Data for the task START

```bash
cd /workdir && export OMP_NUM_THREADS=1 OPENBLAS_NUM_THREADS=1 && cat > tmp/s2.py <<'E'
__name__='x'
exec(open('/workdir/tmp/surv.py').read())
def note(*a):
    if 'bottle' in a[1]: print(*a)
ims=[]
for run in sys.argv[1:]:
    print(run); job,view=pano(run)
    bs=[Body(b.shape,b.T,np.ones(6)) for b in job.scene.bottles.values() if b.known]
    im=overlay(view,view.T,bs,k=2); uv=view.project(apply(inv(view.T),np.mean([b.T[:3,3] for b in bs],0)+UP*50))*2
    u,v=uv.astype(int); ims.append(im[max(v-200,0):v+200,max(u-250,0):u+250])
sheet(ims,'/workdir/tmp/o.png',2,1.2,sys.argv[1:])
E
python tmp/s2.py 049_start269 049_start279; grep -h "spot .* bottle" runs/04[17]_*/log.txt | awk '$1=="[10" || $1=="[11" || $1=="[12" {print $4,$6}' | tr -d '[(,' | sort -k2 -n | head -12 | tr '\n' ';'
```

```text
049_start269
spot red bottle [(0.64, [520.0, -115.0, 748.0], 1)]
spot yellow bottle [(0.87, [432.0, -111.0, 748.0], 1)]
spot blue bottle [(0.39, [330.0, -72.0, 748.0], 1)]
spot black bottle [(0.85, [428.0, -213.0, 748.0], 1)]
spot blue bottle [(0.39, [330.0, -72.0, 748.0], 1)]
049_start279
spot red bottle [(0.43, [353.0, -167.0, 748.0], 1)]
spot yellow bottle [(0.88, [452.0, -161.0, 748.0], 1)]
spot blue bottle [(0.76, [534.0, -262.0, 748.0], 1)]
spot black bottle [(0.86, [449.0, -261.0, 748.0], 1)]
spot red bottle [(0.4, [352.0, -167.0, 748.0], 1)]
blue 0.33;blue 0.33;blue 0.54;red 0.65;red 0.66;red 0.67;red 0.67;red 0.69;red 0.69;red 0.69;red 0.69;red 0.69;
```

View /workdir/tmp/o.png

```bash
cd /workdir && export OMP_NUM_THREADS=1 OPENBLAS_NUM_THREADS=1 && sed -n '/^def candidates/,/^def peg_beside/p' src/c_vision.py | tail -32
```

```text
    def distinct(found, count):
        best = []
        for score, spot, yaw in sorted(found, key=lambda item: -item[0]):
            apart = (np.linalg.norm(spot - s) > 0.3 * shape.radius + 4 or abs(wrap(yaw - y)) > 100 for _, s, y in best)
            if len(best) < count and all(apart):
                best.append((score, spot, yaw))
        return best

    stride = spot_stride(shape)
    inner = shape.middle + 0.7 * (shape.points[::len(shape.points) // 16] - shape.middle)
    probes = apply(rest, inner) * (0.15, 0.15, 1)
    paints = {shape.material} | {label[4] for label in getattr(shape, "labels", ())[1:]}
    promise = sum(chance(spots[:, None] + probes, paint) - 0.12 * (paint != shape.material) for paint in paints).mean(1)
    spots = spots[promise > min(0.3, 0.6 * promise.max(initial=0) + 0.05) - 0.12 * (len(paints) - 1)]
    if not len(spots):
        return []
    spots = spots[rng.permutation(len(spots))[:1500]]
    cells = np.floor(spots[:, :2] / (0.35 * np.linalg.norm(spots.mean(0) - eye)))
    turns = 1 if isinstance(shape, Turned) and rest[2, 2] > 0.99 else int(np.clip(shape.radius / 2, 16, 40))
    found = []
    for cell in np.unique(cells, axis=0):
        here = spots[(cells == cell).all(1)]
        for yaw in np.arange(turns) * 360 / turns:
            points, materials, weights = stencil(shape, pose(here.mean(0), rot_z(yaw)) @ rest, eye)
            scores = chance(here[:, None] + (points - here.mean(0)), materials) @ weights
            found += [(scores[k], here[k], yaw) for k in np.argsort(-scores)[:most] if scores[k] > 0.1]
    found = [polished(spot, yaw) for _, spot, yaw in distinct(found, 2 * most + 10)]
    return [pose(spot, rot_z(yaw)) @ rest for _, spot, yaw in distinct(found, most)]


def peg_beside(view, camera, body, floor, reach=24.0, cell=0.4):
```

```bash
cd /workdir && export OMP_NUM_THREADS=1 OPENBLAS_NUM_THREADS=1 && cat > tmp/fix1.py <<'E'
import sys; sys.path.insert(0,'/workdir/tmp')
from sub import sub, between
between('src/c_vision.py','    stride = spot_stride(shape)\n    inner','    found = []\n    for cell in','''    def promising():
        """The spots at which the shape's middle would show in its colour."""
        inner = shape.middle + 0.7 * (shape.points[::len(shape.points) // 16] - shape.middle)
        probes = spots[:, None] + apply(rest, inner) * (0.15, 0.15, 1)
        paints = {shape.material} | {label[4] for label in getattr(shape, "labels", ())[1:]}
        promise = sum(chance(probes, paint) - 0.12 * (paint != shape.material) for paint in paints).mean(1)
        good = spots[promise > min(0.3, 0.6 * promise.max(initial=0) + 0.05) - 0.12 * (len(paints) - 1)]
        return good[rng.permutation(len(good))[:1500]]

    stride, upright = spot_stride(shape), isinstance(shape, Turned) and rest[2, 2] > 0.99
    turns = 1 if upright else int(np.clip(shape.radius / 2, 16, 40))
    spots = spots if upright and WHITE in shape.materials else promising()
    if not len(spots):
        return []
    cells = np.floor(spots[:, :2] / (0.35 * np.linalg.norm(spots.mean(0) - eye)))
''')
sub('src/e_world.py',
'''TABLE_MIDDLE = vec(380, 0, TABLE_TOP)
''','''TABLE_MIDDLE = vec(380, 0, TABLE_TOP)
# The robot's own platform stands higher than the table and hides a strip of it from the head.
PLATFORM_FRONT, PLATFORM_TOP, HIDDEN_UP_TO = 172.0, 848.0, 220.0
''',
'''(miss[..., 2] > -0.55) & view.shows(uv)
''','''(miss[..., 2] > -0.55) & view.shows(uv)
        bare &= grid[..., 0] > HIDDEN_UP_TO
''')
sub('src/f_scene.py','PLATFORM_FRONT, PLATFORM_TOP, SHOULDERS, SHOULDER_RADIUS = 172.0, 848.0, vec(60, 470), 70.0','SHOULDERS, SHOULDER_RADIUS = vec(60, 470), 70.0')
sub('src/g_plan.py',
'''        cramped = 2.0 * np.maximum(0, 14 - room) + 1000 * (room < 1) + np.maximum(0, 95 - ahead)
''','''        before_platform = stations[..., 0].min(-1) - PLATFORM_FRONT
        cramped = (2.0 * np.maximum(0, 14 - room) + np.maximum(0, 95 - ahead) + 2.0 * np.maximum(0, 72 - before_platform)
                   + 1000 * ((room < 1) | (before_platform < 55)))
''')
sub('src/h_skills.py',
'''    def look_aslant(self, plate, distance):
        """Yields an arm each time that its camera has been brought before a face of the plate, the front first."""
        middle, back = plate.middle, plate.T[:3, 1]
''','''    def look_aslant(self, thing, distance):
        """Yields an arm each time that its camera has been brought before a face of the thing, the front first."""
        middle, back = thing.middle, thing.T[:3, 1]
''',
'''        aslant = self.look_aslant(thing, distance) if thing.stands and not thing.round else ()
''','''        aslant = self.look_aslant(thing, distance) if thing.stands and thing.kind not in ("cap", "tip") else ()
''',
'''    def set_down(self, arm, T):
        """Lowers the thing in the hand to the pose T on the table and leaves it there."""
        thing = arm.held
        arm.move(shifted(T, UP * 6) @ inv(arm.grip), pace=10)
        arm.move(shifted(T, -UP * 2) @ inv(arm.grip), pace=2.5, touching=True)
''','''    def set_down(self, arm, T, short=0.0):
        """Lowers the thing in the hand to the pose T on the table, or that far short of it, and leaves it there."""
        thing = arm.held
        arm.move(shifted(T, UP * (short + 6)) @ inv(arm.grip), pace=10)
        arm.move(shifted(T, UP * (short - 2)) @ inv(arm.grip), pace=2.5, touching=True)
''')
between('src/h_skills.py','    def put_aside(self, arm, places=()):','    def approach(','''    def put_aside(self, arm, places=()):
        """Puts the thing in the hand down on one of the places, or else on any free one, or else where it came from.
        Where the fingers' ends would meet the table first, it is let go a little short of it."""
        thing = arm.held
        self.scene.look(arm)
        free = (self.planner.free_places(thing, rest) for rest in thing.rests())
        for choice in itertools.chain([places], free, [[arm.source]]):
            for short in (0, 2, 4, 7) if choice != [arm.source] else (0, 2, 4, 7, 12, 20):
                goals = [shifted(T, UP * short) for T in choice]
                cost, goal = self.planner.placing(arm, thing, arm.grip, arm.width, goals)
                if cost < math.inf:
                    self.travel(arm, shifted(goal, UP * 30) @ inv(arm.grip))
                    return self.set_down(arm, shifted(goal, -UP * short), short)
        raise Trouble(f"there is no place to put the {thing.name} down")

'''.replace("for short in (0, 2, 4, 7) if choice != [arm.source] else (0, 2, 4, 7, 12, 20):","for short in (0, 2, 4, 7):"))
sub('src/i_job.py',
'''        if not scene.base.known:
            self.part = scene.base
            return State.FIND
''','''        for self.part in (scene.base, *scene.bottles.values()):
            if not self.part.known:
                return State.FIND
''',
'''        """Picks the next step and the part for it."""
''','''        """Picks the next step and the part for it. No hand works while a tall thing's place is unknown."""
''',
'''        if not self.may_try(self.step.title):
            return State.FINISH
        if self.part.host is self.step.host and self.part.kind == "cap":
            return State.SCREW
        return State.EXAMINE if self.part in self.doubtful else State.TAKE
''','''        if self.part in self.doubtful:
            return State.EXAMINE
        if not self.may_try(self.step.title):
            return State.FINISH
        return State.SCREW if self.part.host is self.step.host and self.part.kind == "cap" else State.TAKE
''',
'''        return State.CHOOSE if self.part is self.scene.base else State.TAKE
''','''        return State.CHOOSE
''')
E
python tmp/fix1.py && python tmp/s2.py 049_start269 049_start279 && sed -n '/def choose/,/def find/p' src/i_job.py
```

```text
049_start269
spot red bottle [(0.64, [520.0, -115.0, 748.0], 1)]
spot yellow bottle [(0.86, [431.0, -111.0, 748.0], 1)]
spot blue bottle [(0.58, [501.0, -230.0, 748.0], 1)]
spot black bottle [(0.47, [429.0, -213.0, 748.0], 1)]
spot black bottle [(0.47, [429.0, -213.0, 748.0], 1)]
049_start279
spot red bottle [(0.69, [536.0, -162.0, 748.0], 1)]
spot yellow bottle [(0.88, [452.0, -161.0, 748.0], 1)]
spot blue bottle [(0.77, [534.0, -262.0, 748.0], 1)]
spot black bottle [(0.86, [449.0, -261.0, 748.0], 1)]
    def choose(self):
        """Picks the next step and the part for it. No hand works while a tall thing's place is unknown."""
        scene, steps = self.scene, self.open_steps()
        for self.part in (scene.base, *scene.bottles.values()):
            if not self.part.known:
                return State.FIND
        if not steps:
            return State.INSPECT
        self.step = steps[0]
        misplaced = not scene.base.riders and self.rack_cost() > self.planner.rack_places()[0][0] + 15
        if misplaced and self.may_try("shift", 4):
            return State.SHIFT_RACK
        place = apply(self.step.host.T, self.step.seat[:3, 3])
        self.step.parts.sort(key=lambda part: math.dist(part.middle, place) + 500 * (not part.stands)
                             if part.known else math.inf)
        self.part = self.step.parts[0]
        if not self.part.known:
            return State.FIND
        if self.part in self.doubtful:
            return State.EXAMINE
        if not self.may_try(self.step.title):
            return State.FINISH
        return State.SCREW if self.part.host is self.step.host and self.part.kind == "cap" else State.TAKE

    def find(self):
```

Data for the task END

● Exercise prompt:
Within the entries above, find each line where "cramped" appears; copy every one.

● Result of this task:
'''        cramped = 2.0 * np.maximum(0, 14 - room) + 1000 * (room < 1) + np.maximum(0, 95 - ahead)
        cramped = (2.0 * np.maximum(0, 14 - room) + np.maximum(0, 95 - ahead) + 2.0 * np.maximum(0, 72 - before_platform)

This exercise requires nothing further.